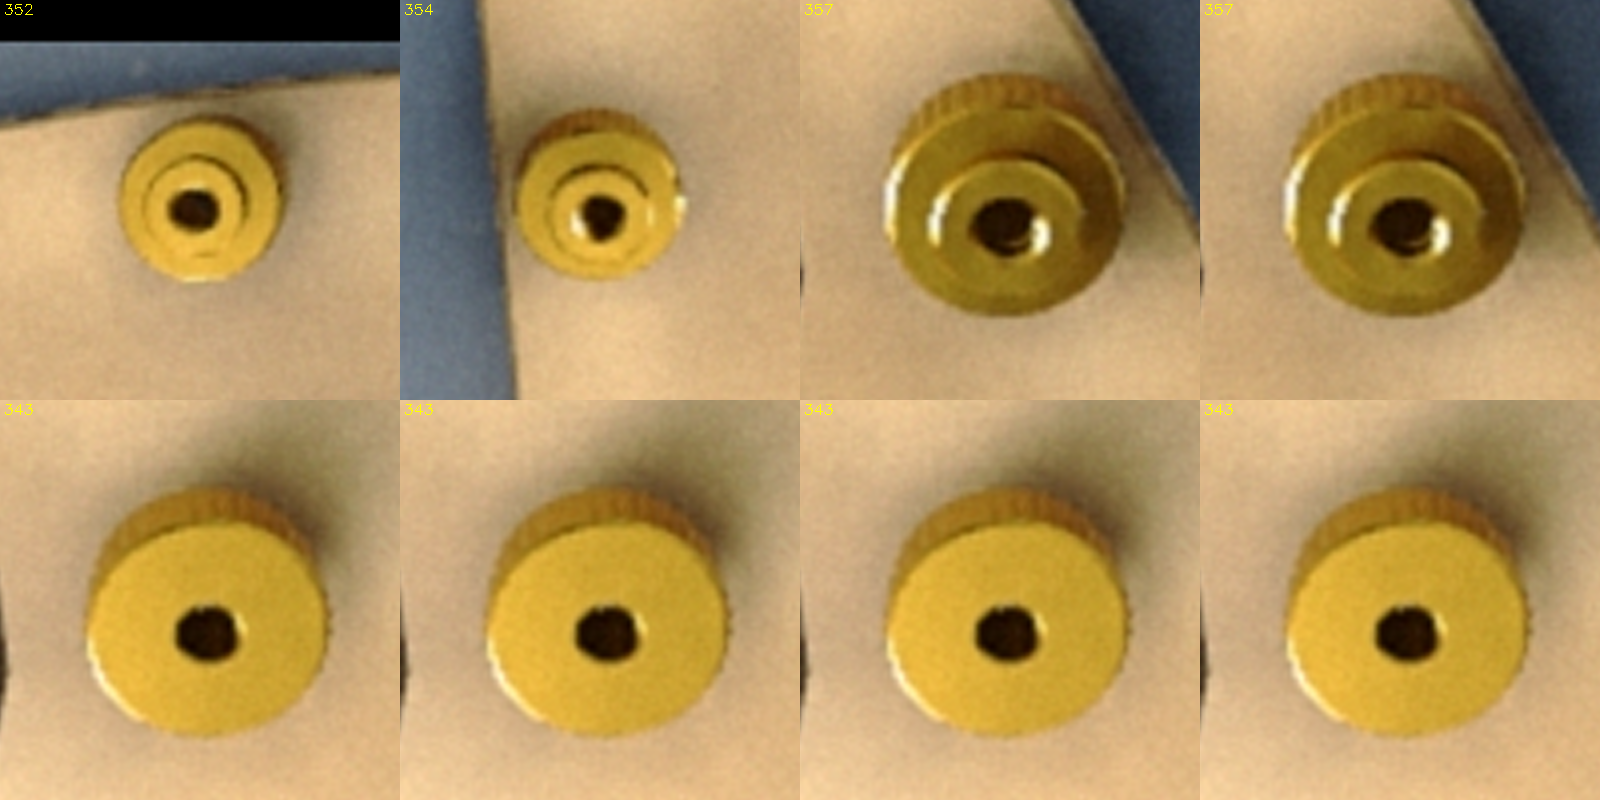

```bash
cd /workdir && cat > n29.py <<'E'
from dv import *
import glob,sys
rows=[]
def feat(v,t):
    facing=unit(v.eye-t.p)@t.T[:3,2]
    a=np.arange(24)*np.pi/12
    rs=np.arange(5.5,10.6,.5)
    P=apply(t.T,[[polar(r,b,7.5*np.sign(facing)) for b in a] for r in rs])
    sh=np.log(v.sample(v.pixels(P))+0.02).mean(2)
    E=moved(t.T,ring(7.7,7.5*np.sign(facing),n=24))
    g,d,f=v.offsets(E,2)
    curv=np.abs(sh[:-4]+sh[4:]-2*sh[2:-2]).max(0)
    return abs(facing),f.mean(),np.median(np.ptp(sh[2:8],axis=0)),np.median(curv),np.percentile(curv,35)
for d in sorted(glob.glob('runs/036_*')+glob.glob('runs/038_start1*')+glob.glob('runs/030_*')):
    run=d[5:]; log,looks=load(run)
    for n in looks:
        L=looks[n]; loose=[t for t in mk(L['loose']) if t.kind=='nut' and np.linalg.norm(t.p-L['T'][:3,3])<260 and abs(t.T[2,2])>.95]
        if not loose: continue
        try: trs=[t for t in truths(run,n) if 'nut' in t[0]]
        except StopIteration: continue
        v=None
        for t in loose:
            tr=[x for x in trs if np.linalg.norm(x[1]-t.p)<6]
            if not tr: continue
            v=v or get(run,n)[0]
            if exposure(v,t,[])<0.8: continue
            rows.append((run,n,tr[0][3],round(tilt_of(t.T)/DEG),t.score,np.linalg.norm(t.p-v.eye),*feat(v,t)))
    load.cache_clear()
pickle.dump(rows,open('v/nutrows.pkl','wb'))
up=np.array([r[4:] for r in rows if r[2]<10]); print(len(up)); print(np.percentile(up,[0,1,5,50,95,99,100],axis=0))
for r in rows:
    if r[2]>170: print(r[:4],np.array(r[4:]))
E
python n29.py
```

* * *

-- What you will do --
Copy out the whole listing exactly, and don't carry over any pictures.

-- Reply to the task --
```bash
cd /workdir && cat > n29.py <<'E'
from dv import *
import glob,sys
rows=[]
def feat(v,t):
    facing=unit(v.eye-t.p)@t.T[:3,2]
    a=np.arange(24)*np.pi/12
    rs=np.arange(5.5,10.6,.5)
    P=apply(t.T,[[polar(r,b,7.5*np.sign(facing)) for b in a] for r in rs])
    sh=np.log(v.sample(v.pixels(P))+0.02).mean(2)
    E=moved(t.T,ring(7.7,7.5*np.sign(facing),n=24))
    g,d,f=v.offsets(E,2)
    curv=np.abs(sh[:-4]+sh[4:]-2*sh[2:-2]).max(0)
    return abs(facing),f.mean(),np.median(np.ptp(sh[2:8],axis=0)),np.median(curv),np.percentile(curv,35)
for d in sorted(glob.glob('runs/036_*')+glob.glob('runs/038_start1*')+glob.glob('runs/030_*')):
    run=d[5:]; log,looks=load(run)
    for n in looks:
        L=looks[n]; loose=[t for t in mk(L['loose']) if t.kind=='nut' and np.linalg.norm(t.p-L['T'][:3,3])<260 and abs(t.T[2,2])>.95]
        if not loose: continue
        try: trs=[t for t in truths(run,n) if 'nut' in t[0]]
        except StopIteration: continue
        v=None
        for t in loose:
            tr=[x for x in trs if np.linalg.norm(x[1]-t.p)<6]
            if not tr: continue
            v=v or get(run,n)[0]
            if exposure(v,t,[])<0.8: continue
            rows.append((run,n,tr[0][3],round(tilt_of(t.T)/DEG),t.score,np.linalg.norm(t.p-v.eye),*feat(v,t)))
    load.cache_clear()
pickle.dump(rows,open('v/nutrows.pkl','wb'))
up=np.array([r[4:] for r in rows if r[2]<10]); print(len(up)); print(np.percentile(up,[0,1,5,50,95,99,100],axis=0))
for r in rows:
    if r[2]>170: print(r[:4],np.array(r[4:]))
E
python n29.py
```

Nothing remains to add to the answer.